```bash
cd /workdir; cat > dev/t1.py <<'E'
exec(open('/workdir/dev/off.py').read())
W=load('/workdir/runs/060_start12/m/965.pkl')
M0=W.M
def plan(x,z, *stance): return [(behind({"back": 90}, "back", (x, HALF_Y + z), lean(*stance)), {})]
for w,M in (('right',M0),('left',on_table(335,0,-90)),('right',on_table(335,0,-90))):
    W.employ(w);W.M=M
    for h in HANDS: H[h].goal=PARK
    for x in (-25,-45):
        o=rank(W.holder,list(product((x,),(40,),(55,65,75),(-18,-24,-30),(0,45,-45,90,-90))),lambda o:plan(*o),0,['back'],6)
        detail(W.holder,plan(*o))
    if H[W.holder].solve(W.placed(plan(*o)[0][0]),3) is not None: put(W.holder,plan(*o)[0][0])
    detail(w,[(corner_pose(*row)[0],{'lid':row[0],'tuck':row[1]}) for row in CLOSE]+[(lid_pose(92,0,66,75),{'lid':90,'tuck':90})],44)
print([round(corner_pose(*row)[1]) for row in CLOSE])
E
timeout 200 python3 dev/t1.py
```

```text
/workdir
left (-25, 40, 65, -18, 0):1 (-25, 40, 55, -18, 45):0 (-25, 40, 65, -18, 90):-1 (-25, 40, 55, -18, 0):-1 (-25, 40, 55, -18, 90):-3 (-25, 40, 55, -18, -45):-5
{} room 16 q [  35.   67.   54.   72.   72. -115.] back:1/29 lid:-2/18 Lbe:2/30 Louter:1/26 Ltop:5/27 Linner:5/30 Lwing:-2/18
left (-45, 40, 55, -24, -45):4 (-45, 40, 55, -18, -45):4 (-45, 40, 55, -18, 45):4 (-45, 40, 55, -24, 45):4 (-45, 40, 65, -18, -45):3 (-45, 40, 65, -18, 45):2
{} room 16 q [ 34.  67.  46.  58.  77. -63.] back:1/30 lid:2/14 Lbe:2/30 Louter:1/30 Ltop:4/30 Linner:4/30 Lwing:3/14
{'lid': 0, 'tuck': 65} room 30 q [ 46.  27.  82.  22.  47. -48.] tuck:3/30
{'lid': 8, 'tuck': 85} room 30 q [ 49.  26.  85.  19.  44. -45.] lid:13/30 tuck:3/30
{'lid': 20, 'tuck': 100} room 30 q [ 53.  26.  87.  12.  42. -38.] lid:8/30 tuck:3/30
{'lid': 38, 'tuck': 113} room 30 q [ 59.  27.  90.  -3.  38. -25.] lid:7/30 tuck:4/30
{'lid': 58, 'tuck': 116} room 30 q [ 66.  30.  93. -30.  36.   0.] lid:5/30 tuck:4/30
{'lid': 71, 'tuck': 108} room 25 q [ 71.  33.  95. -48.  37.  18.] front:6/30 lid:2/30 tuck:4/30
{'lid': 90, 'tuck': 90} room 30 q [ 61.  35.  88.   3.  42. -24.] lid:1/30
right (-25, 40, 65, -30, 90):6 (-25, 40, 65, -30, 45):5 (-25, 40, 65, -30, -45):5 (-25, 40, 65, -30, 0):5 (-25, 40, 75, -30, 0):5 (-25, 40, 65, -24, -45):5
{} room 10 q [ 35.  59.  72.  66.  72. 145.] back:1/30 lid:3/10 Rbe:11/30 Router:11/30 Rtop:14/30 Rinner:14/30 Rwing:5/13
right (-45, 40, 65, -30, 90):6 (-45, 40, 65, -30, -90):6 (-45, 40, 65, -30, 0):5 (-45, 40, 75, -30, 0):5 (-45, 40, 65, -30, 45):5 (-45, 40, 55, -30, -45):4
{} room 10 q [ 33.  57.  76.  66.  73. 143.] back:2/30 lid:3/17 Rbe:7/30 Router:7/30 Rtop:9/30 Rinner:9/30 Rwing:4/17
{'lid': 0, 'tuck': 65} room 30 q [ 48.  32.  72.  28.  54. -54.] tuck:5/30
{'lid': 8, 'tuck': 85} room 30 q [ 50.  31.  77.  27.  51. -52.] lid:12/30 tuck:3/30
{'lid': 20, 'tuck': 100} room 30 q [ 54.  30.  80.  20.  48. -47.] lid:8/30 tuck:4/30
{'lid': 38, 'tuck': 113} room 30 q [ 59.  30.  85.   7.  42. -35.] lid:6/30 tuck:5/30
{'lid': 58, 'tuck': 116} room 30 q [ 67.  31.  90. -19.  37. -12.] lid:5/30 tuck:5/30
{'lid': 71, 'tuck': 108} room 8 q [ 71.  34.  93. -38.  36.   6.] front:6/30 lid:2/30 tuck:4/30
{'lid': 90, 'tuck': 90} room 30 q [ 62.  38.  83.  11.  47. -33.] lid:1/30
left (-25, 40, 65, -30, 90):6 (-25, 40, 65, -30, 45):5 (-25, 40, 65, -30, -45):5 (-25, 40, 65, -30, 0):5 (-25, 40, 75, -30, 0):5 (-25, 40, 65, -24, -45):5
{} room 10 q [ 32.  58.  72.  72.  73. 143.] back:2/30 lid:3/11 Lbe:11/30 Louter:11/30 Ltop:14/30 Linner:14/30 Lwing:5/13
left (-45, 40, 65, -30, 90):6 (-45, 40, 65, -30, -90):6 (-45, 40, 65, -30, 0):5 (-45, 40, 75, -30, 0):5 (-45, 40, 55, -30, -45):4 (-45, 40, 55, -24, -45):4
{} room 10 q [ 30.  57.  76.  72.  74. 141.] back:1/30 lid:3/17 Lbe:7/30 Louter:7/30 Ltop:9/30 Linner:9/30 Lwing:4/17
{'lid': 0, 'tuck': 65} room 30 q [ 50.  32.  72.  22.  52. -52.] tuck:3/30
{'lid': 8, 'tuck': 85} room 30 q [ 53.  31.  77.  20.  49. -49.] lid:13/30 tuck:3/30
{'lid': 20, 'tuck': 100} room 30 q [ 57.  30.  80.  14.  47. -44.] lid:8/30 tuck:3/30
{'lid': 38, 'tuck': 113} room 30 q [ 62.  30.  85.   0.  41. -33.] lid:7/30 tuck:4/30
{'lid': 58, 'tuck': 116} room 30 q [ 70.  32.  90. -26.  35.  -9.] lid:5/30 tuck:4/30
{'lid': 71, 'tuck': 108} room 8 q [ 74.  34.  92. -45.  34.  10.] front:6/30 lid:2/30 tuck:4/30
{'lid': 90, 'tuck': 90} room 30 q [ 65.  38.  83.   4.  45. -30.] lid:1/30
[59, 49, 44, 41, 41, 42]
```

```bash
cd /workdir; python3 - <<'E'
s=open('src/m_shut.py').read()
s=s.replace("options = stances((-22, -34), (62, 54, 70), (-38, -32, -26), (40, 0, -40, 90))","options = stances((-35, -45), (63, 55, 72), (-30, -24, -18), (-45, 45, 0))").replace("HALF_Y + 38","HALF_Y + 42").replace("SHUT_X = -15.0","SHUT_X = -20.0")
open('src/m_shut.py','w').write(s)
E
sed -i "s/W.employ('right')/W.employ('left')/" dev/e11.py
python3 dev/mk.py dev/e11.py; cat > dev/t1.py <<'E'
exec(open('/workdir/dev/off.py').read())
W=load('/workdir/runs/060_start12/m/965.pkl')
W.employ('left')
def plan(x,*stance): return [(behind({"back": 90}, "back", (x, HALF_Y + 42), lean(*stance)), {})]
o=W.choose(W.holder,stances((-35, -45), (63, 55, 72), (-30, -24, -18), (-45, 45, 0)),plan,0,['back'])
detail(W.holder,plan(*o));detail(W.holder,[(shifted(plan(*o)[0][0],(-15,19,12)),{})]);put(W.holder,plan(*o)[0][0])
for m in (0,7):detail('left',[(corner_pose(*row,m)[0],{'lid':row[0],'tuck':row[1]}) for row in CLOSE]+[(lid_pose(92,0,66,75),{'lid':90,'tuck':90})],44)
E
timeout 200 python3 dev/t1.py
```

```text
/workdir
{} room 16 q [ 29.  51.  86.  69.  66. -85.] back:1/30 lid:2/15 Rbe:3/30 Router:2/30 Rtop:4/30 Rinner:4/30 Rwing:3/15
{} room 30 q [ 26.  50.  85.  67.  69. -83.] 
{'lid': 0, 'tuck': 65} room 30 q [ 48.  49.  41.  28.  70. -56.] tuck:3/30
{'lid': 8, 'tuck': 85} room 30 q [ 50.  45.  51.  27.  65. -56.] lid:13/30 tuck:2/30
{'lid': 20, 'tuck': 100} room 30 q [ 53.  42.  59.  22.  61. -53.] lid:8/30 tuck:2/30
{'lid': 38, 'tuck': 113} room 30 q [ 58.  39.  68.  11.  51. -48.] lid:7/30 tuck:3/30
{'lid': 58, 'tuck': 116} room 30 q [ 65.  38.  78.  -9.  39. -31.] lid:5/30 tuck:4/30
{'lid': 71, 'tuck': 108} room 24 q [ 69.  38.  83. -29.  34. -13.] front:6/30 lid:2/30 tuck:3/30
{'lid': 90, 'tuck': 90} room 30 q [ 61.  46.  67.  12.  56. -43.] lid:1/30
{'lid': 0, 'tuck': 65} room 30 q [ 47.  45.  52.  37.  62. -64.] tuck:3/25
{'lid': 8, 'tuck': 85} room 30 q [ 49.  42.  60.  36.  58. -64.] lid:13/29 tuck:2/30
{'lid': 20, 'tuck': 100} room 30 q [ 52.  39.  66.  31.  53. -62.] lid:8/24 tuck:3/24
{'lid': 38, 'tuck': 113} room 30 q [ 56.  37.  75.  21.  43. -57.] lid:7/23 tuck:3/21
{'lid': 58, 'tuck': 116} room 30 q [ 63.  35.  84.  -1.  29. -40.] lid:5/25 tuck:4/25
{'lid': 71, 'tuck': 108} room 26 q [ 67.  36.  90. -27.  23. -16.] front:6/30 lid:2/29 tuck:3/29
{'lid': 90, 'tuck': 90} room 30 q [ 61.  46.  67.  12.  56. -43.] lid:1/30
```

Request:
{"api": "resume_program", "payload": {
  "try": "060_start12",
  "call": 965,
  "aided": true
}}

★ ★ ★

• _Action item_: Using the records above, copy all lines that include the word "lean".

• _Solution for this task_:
def plan(x,z, *stance): return [(behind({"back": 90}, "back", (x, HALF_Y + z), lean(*stance)), {})]
def plan(x,*stance): return [(behind({"back": 90}, "back", (x, HALF_Y + 42), lean(*stance)), {})]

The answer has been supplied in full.